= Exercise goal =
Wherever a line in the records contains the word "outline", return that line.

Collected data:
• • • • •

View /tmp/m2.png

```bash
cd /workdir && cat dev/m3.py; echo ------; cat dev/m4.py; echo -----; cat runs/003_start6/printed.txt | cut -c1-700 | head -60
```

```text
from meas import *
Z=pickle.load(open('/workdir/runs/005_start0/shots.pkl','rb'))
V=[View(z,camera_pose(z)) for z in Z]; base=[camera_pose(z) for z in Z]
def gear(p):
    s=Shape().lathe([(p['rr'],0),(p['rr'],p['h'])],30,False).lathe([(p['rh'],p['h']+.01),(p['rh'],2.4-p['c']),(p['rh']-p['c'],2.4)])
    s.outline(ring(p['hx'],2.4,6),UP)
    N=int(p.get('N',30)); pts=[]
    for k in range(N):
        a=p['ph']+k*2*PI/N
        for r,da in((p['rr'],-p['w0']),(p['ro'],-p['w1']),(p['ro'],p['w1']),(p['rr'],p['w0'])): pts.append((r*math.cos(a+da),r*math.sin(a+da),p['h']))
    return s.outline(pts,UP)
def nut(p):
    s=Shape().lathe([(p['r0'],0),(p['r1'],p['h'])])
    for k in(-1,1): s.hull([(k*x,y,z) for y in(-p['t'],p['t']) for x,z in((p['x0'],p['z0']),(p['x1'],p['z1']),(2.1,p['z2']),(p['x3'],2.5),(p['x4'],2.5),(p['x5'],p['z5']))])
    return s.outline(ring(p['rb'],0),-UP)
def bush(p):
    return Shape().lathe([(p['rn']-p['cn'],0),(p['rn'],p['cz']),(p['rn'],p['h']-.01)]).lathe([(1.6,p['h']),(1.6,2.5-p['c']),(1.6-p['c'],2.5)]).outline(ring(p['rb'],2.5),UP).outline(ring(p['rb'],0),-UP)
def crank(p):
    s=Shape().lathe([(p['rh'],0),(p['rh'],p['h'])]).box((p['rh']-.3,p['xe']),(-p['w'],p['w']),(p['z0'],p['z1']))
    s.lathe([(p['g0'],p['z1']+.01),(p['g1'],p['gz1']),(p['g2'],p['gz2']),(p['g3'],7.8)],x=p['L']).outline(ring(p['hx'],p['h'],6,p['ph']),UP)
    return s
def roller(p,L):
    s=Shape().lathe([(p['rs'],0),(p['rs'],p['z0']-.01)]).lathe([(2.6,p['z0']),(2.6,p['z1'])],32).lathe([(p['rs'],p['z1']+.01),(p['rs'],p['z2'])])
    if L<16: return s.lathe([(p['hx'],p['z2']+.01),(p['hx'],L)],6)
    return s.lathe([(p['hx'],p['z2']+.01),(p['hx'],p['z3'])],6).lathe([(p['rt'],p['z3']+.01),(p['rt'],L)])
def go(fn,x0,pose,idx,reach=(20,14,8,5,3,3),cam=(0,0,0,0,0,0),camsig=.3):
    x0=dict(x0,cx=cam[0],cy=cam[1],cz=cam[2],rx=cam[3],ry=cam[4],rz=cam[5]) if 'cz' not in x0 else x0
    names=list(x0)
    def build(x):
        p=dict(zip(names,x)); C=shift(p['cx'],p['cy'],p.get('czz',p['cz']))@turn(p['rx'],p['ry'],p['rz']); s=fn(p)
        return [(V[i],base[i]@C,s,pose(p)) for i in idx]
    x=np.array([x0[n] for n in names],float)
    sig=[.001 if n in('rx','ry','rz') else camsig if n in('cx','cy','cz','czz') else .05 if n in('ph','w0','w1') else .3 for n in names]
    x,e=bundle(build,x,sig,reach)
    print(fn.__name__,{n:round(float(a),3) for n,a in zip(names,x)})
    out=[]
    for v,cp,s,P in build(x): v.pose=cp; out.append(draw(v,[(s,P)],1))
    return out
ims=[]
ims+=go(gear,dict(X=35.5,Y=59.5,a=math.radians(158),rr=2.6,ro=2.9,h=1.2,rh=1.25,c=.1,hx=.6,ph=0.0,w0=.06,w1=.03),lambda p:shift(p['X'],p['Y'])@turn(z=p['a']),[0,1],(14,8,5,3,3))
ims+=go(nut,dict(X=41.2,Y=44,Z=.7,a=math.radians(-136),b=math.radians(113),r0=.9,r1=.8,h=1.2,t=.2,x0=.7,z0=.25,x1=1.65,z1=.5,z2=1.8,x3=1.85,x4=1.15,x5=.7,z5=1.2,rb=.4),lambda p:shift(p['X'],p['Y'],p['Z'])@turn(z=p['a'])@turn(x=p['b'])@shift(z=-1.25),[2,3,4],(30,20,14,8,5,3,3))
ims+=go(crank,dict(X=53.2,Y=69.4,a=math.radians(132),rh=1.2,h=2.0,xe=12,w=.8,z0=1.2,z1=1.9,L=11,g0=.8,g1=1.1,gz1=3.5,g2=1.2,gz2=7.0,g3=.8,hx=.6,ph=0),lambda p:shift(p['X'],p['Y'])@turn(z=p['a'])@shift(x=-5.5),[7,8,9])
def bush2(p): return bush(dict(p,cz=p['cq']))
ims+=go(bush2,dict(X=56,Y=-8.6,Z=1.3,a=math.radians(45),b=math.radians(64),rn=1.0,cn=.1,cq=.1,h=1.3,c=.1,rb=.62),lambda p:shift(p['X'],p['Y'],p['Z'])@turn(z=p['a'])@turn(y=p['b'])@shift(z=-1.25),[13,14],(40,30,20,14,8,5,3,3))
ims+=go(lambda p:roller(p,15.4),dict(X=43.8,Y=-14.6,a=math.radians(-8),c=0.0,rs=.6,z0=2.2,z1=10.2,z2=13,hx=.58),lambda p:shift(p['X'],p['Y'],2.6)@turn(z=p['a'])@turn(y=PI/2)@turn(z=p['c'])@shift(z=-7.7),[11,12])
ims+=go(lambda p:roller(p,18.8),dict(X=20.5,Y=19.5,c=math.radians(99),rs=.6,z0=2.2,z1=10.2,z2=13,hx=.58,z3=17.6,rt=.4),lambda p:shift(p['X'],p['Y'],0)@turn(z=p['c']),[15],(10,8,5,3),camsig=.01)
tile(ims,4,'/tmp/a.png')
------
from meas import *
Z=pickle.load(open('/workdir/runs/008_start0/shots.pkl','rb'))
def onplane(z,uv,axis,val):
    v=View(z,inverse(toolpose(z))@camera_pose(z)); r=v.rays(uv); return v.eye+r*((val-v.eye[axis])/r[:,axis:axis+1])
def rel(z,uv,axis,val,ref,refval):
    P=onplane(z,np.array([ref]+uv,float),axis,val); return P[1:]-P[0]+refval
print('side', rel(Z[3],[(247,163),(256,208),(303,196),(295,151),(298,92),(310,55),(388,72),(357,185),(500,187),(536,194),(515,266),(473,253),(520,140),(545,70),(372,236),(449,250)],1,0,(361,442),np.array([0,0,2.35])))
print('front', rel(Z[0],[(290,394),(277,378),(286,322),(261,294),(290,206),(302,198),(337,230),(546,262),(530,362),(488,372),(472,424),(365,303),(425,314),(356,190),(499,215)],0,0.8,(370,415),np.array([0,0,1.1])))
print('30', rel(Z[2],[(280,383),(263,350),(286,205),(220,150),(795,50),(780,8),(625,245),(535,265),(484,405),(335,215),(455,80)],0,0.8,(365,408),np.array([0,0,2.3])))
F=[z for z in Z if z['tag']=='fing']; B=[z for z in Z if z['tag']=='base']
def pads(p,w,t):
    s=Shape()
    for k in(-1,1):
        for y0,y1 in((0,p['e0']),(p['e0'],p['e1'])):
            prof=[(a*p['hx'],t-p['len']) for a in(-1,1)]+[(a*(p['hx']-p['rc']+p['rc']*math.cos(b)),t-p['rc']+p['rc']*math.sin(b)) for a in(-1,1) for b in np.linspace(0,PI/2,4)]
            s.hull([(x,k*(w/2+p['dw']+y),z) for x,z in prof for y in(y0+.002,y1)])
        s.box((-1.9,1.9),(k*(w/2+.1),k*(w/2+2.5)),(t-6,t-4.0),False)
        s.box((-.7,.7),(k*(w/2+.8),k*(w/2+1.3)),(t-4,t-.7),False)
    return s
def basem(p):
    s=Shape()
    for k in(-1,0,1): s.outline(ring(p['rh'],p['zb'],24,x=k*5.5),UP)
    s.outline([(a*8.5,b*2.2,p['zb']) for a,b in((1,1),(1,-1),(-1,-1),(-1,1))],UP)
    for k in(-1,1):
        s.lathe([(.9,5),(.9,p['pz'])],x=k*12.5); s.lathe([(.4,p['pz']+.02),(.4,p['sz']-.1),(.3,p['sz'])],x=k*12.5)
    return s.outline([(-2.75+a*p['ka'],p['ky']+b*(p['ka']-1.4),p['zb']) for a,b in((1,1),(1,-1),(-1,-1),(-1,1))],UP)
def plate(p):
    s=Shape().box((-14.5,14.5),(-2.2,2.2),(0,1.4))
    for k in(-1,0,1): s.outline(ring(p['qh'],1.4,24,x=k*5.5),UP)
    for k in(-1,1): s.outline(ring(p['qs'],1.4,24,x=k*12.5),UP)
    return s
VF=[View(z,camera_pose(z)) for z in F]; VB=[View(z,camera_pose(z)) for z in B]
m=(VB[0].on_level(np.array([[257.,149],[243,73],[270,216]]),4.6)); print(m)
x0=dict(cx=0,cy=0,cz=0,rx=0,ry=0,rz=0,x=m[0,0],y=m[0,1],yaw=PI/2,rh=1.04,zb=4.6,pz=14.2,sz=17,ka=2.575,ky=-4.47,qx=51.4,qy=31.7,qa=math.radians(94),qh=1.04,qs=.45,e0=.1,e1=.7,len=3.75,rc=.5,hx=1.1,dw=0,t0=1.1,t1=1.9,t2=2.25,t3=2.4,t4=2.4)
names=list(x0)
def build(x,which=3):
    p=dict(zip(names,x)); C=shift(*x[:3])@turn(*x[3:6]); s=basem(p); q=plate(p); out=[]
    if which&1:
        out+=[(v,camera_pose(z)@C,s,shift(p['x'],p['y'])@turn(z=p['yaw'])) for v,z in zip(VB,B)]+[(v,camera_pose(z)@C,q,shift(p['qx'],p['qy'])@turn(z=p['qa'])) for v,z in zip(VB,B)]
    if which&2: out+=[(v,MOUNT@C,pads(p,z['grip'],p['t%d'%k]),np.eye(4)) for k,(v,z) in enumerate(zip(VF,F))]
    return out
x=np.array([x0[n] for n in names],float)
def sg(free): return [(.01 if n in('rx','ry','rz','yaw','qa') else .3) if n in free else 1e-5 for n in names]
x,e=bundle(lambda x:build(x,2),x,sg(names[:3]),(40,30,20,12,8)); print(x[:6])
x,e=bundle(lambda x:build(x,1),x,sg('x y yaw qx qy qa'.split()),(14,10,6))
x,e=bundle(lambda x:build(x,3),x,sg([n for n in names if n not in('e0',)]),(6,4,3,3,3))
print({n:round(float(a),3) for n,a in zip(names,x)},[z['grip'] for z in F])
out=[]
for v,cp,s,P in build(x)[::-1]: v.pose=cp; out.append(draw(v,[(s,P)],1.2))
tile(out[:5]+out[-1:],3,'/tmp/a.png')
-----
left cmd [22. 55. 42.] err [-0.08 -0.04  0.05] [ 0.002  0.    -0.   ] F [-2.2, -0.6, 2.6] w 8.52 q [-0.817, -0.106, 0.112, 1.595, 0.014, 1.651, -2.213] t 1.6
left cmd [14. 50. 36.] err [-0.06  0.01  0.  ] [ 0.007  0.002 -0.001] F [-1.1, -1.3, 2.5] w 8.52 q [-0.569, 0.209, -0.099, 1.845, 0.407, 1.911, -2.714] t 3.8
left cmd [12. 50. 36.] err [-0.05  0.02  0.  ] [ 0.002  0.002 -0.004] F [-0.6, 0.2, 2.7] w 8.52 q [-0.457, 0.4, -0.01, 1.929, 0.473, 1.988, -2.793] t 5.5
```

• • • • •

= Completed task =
    s.outline(ring(p['hx'],2.4,6),UP)
    return s.outline(pts,UP)
    return s.outline(ring(p['rb'],0),-UP)
    return Shape().lathe([(p['rn']-p['cn'],0),(p['rn'],p['cz']),(p['rn'],p['h']-.01)]).lathe([(1.6,p['h']),(1.6,2.5-p['c']),(1.6-p['c'],2.5)]).outline(ring(p['rb'],2.5),UP).outline(ring(p['rb'],0),-UP)
    s.lathe([(p['g0'],p['z1']+.01),(p['g1'],p['gz1']),(p['g2'],p['gz2']),(p['g3'],7.8)],x=p['L']).outline(ring(p['hx'],p['h'],6,p['ph']),UP)
    for k in(-1,0,1): s.outline(ring(p['rh'],p['zb'],24,x=k*5.5),UP)
    s.outline([(a*8.5,b*2.2,p['zb']) for a,b in((1,1),(1,-1),(-1,-1),(-1,1))],UP)
    return s.outline([(-2.75+a*p['ka'],p['ky']+b*(p['ka']-1.4),p['zb']) for a,b in((1,1),(1,-1),(-1,-1),(-1,1))],UP)
    for k in(-1,0,1): s.outline(ring(p['qh'],1.4,24,x=k*5.5),UP)
    for k in(-1,1): s.outline(ring(p['qs'],1.4,24,x=k*12.5),UP)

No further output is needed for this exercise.